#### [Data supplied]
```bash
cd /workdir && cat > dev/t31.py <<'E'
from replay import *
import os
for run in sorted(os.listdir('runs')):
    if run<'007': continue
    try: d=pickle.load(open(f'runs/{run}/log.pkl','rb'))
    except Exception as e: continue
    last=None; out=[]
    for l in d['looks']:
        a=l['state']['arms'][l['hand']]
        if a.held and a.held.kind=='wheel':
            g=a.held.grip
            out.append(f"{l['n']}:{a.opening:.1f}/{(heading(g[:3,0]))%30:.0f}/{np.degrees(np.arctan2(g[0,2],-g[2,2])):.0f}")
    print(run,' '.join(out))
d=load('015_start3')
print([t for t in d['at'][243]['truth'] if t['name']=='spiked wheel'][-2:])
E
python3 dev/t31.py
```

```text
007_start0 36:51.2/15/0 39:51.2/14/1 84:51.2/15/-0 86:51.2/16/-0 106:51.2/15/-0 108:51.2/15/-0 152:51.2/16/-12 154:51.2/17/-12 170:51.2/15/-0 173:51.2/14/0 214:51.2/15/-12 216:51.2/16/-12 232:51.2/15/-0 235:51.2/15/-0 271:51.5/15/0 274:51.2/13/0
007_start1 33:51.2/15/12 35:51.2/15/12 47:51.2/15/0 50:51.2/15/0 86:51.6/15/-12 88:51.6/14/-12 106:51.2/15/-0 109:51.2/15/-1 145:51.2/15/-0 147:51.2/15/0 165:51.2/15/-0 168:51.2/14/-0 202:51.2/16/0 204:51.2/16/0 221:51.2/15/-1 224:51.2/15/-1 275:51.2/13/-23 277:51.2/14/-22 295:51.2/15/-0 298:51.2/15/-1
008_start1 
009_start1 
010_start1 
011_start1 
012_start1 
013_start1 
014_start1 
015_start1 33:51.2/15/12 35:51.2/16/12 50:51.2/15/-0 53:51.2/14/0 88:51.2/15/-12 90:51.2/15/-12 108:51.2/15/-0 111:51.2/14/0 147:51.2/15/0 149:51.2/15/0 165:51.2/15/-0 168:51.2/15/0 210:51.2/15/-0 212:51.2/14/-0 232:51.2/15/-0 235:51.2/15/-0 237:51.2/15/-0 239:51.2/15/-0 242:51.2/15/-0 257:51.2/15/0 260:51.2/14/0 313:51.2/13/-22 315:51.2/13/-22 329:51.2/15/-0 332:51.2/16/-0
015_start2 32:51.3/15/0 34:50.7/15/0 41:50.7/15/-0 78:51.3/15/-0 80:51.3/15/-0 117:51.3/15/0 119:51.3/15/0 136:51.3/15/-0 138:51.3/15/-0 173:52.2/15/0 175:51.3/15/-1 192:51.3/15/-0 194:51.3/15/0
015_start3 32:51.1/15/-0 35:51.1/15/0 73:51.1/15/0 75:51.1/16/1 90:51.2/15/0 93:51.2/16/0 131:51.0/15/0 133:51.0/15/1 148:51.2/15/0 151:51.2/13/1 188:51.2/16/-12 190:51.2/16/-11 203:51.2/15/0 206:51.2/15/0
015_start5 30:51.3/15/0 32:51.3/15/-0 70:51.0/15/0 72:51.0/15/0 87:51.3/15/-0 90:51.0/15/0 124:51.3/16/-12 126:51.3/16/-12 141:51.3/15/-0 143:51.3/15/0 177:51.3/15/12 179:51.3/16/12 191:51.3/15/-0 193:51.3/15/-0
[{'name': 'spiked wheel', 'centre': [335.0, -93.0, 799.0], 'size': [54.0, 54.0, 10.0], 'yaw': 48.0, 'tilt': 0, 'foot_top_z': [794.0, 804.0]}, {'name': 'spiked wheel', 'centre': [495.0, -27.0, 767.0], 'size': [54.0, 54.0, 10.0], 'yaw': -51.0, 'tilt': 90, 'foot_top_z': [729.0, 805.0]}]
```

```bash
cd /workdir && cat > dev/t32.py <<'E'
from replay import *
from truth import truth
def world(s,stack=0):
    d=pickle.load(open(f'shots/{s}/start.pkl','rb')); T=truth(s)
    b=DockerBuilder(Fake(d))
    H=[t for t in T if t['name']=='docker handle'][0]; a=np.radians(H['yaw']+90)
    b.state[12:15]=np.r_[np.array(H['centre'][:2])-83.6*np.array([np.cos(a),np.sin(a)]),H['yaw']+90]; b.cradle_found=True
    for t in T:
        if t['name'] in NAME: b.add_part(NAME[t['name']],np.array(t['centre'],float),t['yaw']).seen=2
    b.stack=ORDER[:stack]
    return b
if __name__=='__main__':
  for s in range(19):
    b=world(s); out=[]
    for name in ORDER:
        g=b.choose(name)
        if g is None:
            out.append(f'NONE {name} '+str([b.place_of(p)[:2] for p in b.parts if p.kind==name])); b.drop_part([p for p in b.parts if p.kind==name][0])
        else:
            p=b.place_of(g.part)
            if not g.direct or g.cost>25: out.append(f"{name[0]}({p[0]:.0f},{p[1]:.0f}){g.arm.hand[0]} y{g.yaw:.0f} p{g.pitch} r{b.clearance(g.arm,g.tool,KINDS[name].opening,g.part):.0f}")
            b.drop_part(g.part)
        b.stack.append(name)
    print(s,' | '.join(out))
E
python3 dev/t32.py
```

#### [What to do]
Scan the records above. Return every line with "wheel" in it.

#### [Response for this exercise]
        if a.held and a.held.kind=='wheel':
print([t for t in d['at'][243]['truth'] if t['name']=='spiked wheel'][-2:])
[{'name': 'spiked wheel', 'centre': [335.0, -93.0, 799.0], 'size': [54.0, 54.0, 10.0], 'yaw': 48.0, 'tilt': 0, 'foot_top_z': [794.0, 804.0]}, {'name': 'spiked wheel', 'centre': [495.0, -27.0, 767.0], 'size': [54.0, 54.0, 10.0], 'yaw': -51.0, 'tilt': 90, 'foot_top_z': [729.0, 805.0]}]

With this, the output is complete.